This wonderful gem showed up in my Gmail box the other day:

What’s wrong with this picture?
Well, what isn’t?
For starters: “selukasavitz” is not my name. It’s my Gmail ID, which is the combination of my first two initials plus my last name.
Secondly, WHAT KIND OF A SUBJECT LINE IS THAT?! “Hello ___, buy some products” … um, what kind of products? Peanut products? Electronics? Rolex watches? Your subject line must not be a command (“buy my stuff” is equivalent to “click my junk“) and should be at least somewhat descriptive as to what you’re talking about. The only reason I opened it was because I thought, “Who has the audacity to send such a P.O.S. marketing piece?”

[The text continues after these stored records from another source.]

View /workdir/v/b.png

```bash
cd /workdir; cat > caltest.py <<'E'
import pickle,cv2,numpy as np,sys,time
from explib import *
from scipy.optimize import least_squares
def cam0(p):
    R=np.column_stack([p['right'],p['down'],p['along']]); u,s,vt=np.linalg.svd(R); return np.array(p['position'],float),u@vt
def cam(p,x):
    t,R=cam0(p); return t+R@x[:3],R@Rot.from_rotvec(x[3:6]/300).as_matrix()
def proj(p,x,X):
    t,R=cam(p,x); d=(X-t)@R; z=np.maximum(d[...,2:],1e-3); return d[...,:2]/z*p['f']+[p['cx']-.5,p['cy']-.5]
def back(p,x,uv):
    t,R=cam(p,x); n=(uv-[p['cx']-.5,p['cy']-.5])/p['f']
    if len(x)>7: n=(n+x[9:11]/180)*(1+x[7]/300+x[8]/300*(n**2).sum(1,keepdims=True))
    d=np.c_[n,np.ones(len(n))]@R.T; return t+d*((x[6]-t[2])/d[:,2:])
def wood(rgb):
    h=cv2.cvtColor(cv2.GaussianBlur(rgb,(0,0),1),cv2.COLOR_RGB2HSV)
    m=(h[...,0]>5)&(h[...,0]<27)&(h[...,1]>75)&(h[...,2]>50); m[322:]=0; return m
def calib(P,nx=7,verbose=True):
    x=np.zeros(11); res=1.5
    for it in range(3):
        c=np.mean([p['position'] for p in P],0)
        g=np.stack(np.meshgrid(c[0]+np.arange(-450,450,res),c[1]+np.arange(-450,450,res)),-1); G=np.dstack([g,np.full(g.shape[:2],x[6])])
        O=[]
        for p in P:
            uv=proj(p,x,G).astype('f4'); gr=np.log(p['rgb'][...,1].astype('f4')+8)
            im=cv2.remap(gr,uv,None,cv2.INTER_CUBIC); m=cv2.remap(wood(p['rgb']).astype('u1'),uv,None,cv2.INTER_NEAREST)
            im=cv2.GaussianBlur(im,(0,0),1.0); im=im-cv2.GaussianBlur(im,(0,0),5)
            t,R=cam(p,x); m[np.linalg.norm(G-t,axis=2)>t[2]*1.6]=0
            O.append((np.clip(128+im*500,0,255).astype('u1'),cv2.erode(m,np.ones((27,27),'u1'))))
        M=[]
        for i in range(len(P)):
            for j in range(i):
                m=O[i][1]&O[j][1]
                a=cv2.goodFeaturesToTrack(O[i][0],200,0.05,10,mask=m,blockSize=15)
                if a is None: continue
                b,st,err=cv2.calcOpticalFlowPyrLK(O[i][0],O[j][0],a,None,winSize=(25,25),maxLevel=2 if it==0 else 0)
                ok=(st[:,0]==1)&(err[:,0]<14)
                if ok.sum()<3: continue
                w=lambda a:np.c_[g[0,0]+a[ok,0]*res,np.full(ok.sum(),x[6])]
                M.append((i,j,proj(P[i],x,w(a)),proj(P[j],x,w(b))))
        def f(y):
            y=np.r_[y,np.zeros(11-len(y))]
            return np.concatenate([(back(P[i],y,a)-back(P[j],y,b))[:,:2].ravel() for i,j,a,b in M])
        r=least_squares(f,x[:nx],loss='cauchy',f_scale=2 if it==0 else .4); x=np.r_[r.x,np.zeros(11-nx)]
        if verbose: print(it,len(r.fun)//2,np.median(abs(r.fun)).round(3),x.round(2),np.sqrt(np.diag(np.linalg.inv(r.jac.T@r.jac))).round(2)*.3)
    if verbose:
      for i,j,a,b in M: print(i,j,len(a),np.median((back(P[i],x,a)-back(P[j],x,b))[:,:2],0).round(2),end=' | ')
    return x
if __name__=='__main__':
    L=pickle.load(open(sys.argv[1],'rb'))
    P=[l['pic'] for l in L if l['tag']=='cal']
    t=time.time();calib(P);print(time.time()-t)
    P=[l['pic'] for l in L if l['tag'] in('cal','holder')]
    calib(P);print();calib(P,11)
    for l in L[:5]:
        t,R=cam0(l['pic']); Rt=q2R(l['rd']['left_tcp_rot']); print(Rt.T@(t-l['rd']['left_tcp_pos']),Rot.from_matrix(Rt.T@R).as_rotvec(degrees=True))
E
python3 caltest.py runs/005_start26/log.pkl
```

Thirdly, the copy made me suspicious that it was a phishing scam, malware, or something equally skeezy. The lack of punctuation, poor grammar and sentence structure, and lack of any real description or even graphics does not make me want to buy from them at all. I was hesitant to even click the link but I took my chances, and yes, it looks like a legit company trying (desperately) to sell their hard drive disk recovery software. I don’t know if it is legit because I didn’t click anywhere on the site, which is why I just said it looks like it. That’s one reason why I’m not linking them here. The other is that they just don’t deserve the traffic. (If you want to check it out, type it in your address bar yourself.)
Fourthly, the signature. I can’t decide which is worse — that “peter miles” didn’t capitalize his own name, that there’s no real information about the company, or that it says he’s with the HR department. Is he trying to sell products or recruit employees? Maybe “peter miles” is attempting to be the e e cummings of the email marketing world, I have no idea. But this crap doesn’t work. None of it does. I’m surprised this didn’t fall in my spam folder, truthfully.
If your email marketing pieces look like this, it’s time for a real intervention. Chances are, they’re not being opened because they are falling in the spam folder. Even if they’re evading it, “Hi screenname, buy some products” is not a way to get people to open your messages.
I’m not really a “how to” blogger (enough people cover that kind of thing), but I do subscribe to a very informative newsletter from eMarketing and Commerce magazine that I highly recommend if you want to know more about that.
I can honestly say that this is one of the worst pieces of eMarketing I’ve ever seen. What I want to know is if you guys have seen worse. Do you get any gawd-awful attempts at eMarketing in your inbox that is just so bad you have to share? Air out that laundry in the comments, it’s time to play show and tell.